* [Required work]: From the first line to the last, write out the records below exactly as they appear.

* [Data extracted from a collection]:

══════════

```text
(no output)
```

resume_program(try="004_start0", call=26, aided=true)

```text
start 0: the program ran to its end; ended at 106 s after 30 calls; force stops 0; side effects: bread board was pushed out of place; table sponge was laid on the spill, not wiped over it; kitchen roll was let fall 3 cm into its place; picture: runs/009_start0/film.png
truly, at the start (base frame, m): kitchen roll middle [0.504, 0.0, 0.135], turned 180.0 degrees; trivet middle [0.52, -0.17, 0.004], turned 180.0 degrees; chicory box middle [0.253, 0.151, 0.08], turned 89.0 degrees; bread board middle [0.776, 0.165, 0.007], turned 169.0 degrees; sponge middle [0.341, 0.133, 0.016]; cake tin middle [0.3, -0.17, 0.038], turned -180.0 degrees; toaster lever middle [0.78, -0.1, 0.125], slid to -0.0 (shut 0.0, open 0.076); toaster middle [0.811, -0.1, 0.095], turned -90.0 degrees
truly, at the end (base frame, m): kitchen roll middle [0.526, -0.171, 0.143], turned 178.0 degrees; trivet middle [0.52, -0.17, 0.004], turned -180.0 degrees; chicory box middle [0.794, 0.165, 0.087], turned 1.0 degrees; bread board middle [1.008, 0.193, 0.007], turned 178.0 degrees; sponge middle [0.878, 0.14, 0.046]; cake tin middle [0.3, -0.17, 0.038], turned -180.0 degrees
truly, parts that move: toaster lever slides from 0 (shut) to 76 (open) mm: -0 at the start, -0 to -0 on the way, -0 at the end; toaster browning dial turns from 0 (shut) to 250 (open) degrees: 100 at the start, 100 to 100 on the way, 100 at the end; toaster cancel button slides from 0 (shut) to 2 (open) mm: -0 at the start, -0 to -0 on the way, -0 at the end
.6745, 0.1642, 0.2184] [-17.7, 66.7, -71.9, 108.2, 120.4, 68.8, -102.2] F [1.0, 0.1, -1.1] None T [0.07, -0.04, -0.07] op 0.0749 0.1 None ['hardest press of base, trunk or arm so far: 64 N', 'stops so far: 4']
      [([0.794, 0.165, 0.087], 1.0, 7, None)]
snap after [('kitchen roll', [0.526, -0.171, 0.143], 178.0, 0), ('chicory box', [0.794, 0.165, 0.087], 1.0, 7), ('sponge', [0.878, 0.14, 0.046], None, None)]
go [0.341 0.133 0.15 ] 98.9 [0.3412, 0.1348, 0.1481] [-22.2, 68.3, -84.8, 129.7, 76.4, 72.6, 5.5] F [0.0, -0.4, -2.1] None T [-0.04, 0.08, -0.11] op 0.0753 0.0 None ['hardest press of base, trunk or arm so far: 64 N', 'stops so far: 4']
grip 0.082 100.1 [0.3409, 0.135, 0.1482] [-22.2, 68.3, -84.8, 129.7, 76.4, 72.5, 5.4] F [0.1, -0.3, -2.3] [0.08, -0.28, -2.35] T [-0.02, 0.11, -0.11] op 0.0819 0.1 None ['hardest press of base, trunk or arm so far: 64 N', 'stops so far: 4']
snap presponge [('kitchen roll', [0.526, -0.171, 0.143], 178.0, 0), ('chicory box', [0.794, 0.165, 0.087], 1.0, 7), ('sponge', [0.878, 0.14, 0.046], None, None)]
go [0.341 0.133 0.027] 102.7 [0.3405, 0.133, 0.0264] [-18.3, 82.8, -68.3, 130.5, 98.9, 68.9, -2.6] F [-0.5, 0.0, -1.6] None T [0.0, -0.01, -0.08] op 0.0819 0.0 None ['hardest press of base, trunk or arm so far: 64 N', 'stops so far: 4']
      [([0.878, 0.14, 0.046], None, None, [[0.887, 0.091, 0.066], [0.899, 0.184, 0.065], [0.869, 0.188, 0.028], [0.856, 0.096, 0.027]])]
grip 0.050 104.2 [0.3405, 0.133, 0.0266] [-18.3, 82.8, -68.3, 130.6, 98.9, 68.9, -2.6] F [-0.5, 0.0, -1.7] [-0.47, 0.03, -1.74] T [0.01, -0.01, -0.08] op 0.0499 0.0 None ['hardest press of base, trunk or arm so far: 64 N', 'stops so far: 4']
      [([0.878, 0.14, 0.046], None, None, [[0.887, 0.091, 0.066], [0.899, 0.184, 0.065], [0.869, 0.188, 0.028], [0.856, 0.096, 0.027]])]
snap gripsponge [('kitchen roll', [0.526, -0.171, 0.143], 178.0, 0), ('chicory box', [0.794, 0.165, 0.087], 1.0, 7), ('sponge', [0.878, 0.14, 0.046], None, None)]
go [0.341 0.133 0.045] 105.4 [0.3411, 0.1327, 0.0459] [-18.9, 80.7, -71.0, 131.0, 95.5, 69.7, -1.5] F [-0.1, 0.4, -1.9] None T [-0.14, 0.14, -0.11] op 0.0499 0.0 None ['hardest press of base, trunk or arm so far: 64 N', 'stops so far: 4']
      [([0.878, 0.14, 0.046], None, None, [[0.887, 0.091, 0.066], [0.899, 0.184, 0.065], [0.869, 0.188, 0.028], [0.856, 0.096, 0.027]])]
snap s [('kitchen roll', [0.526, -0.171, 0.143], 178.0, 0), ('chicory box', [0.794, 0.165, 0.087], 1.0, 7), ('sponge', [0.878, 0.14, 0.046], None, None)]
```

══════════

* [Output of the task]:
```text
(no output)
```

resume_program(try="004_start0", call=26, aided=true)

```text
start 0: the program ran to its end; ended at 106 s after 30 calls; force stops 0; side effects: bread board was pushed out of place; table sponge was laid on the spill, not wiped over it; kitchen roll was let fall 3 cm into its place; picture: runs/009_start0/film.png
truly, at the start (base frame, m): kitchen roll middle [0.504, 0.0, 0.135], turned 180.0 degrees; trivet middle [0.52, -0.17, 0.004], turned 180.0 degrees; chicory box middle [0.253, 0.151, 0.08], turned 89.0 degrees; bread board middle [0.776, 0.165, 0.007], turned 169.0 degrees; sponge middle [0.341, 0.133, 0.016]; cake tin middle [0.3, -0.17, 0.038], turned -180.0 degrees; toaster lever middle [0.78, -0.1, 0.125], slid to -0.0 (shut 0.0, open 0.076); toaster middle [0.811, -0.1, 0.095], turned -90.0 degrees
truly, at the end (base frame, m): kitchen roll middle [0.526, -0.171, 0.143], turned 178.0 degrees; trivet middle [0.52, -0.17, 0.004], turned -180.0 degrees; chicory box middle [0.794, 0.165, 0.087], turned 1.0 degrees; bread board middle [1.008, 0.193, 0.007], turned 178.0 degrees; sponge middle [0.878, 0.14, 0.046]; cake tin middle [0.3, -0.17, 0.038], turned -180.0 degrees
truly, parts that move: toaster lever slides from 0 (shut) to 76 (open) mm: -0 at the start, -0 to -0 on the way, -0 at the end; toaster browning dial turns from 0 (shut) to 250 (open) degrees: 100 at the start, 100 to 100 on the way, 100 at the end; toaster cancel button slides from 0 (shut) to 2 (open) mm: -0 at the start, -0 to -0 on the way, -0 at the end
.6745, 0.1642, 0.2184] [-17.7, 66.7, -71.9, 108.2, 120.4, 68.8, -102.2] F [1.0, 0.1, -1.1] None T [0.07, -0.04, -0.07] op 0.0749 0.1 None ['hardest press of base, trunk or arm so far: 64 N', 'stops so far: 4']
      [([0.794, 0.165, 0.087], 1.0, 7, None)]
snap after [('kitchen roll', [0.526, -0.171, 0.143], 178.0, 0), ('chicory box', [0.794, 0.165, 0.087], 1.0, 7), ('sponge', [0.878, 0.14, 0.046], None, None)]
go [0.341 0.133 0.15 ] 98.9 [0.3412, 0.1348, 0.1481] [-22.2, 68.3, -84.8, 129.7, 76.4, 72.6, 5.5] F [0.0, -0.4, -2.1] None T [-0.04, 0.08, -0.11] op 0.0753 0.0 None ['hardest press of base, trunk or arm so far: 64 N', 'stops so far: 4']
grip 0.082 100.1 [0.3409, 0.135, 0.1482] [-22.2, 68.3, -84.8, 129.7, 76.4, 72.5, 5.4] F [0.1, -0.3, -2.3] [0.08, -0.28, -2.35] T [-0.02, 0.11, -0.11] op 0.0819 0.1 None ['hardest press of base, trunk or arm so far: 64 N', 'stops so far: 4']
snap presponge [('kitchen roll', [0.526, -0.171, 0.143], 178.0, 0), ('chicory box', [0.794, 0.165, 0.087], 1.0, 7), ('sponge', [0.878, 0.14, 0.046], None, None)]
go [0.341 0.133 0.027] 102.7 [0.3405, 0.133, 0.0264] [-18.3, 82.8, -68.3, 130.5, 98.9, 68.9, -2.6] F [-0.5, 0.0, -1.6] None T [0.0, -0.01, -0.08] op 0.0819 0.0 None ['hardest press of base, trunk or arm so far: 64 N', 'stops so far: 4']
      [([0.878, 0.14, 0.046], None, None, [[0.887, 0.091, 0.066], [0.899, 0.184, 0.065], [0.869, 0.188, 0.028], [0.856, 0.096, 0.027]])]
grip 0.050 104.2 [0.3405, 0.133, 0.0266] [-18.3, 82.8, -68.3, 130.6, 98.9, 68.9, -2.6] F [-0.5, 0.0, -1.7] [-0.47, 0.03, -1.74] T [0.01, -0.01, -0.08] op 0.0499 0.0 None ['hardest press of base, trunk or arm so far: 64 N', 'stops so far: 4']
      [([0.878, 0.14, 0.046], None, None, [[0.887, 0.091, 0.066], [0.899, 0.184, 0.065], [0.869, 0.188, 0.028], [0.856, 0.096, 0.027]])]
snap gripsponge [('kitchen roll', [0.526, -0.171, 0.143], 178.0, 0), ('chicory box', [0.794, 0.165, 0.087], 1.0, 7), ('sponge', [0.878, 0.14, 0.046], None, None)]
go [0.341 0.133 0.045] 105.4 [0.3411, 0.1327, 0.0459] [-18.9, 80.7, -71.0, 131.0, 95.5, 69.7, -1.5] F [-0.1, 0.4, -1.9] None T [-0.14, 0.14, -0.11] op 0.0499 0.0 None ['hardest press of base, trunk or arm so far: 64 N', 'stops so far: 4']
      [([0.878, 0.14, 0.046], None, None, [[0.887, 0.091, 0.066], [0.899, 0.184, 0.065], [0.869, 0.188, 0.028], [0.856, 0.096, 0.027]])]
snap s [('kitchen roll', [0.526, -0.171, 0.143], 178.0, 0), ('chicory box', [0.794, 0.165, 0.087], 1.0, 7), ('sponge', [0.878, 0.14, 0.046], None, None)]
```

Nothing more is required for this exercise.